Oh snaps! Its been a long time, I shouldn't have left you...without some boring posts to not read. I think that's how the song goes, right?
My brain went on a little vacation from blogging, but now its back, much due in part this new article from Foreign Affairs magazine on ethnic nationalism.
Basically this guy is talking about the view of the world that says ethnic groups get their own country, and how this was more widely accepted in the West in the 19th century as nationalisms started sprouting up, but a lot more trouble in areas of the world where the idea of nation state isn't nearly as old.
In short, ethnonationalism has played a more profound and lasting role in modern history than is commonly understood, and the processes that led to the dominance of the ethnonational state and the separation of ethnic groups in Europe are likely to reoccur elsewhere. Increased urbanization, literacy, and political mobilization; differences in the fertility rates and economic performance of various ethnic groups; and immigration will challenge the internal structure of states as well as their borders. Whether politically correct or not, ethnonationalism will continue to shape the world in the twenty-first century.
And yay of all yays, he mentions my view of Israel-Palestine as an example.
This story is widely believed by educated Europeans and even more so, perhaps, by educated Americans. Recently, for example, in the course of arguing that Israel ought to give up its claim to be a Jewish state and dissolve itself into some sort of binational entity with the Palestinians, the prominent historian Tony Judt informed the readers of The New York Review of Books that "the problem with Israel ... [is that] it has imported a characteristically late-nineteenth-century separatist project into a world that has moved on, a world of individual rights, open frontiers, and international law. The very idea of a 'Jewish state' ... is an anachronism."

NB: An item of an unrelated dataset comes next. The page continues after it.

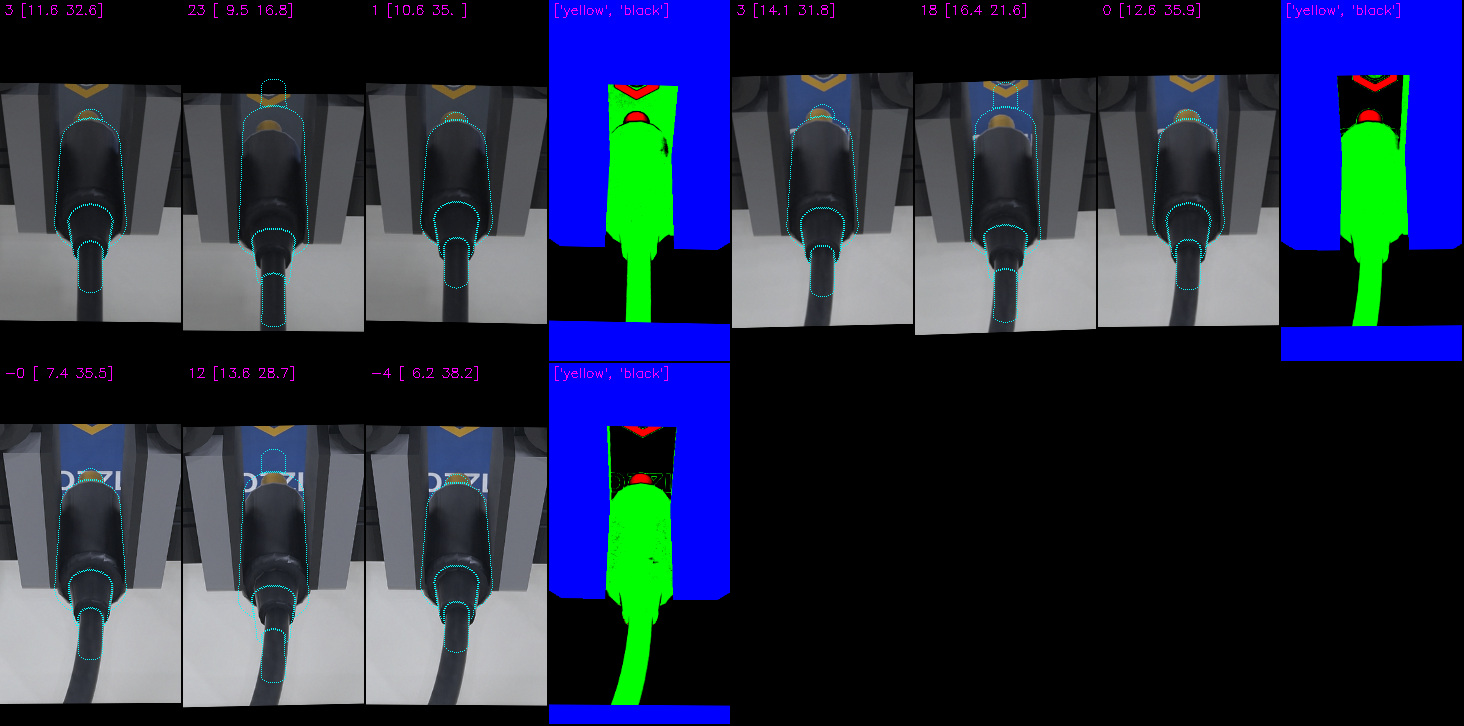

Unfortunately, this guy is suggesting the best way to deal with ethnonationalist conflict is to go ahead with the partitioning, keep groups that hate each other away from each other. I say that's unfortunate, because I don't think it fixes anything. It may reduce casualties on both sides of a conflict, but a certain structural violence is still inherent. Negative peace, meaning the simple absence of violence, is not a sustainable peace. If you keep pink people and green people seperate from each other, you're reinforcing the idea that they are seperate, that there is enough of a difference between them that they cannot live together. There is such a thing as a pluralistic society, and that should be the goal, as it is the most beneficial for all involved.
More will come on this topic I think, because the article itself is 8 pages long, and that's a lot of information to take in on such an intense topic. But anyways, this sounds like its the kind of thing that'll make as big a splash as Samuel Huntington's (or Sam H-Dizzle as we call him in the academic circles) Clash of Civilizations. Let's just hope an administration doesn't pick up and run with it like its a giant pair of safety scissors.
2 comments:
I agree with your statement on the Israel-Palestine issue. But this isn't the only place we see this issue, any civilization that defines itself by a single characteristic is guilty. Israel is just an example.
Ethnonationalism is a big deal currently in the former USSR as well. The Caucasus region is just a big ethno-nationalistic mess, of course, with all the independence/breakaway movements- Chechnya, Abkhazia, etc... and then there are countries like Latvia, which was an ethnically-defined nation state before the Soviet Union, but by 1989 ethnic Latvians had dropped from 90% to 52% of the total population. There's a whole lot of paranoia about losing the national culture, language, etc, and added fear because this perceived loss is the result of an violent occupation. The non-ethnically Lavian people who moved (or whose parents or grandparents moved) to Latvia during Soviet occupation are viewed with distrust and bitterness.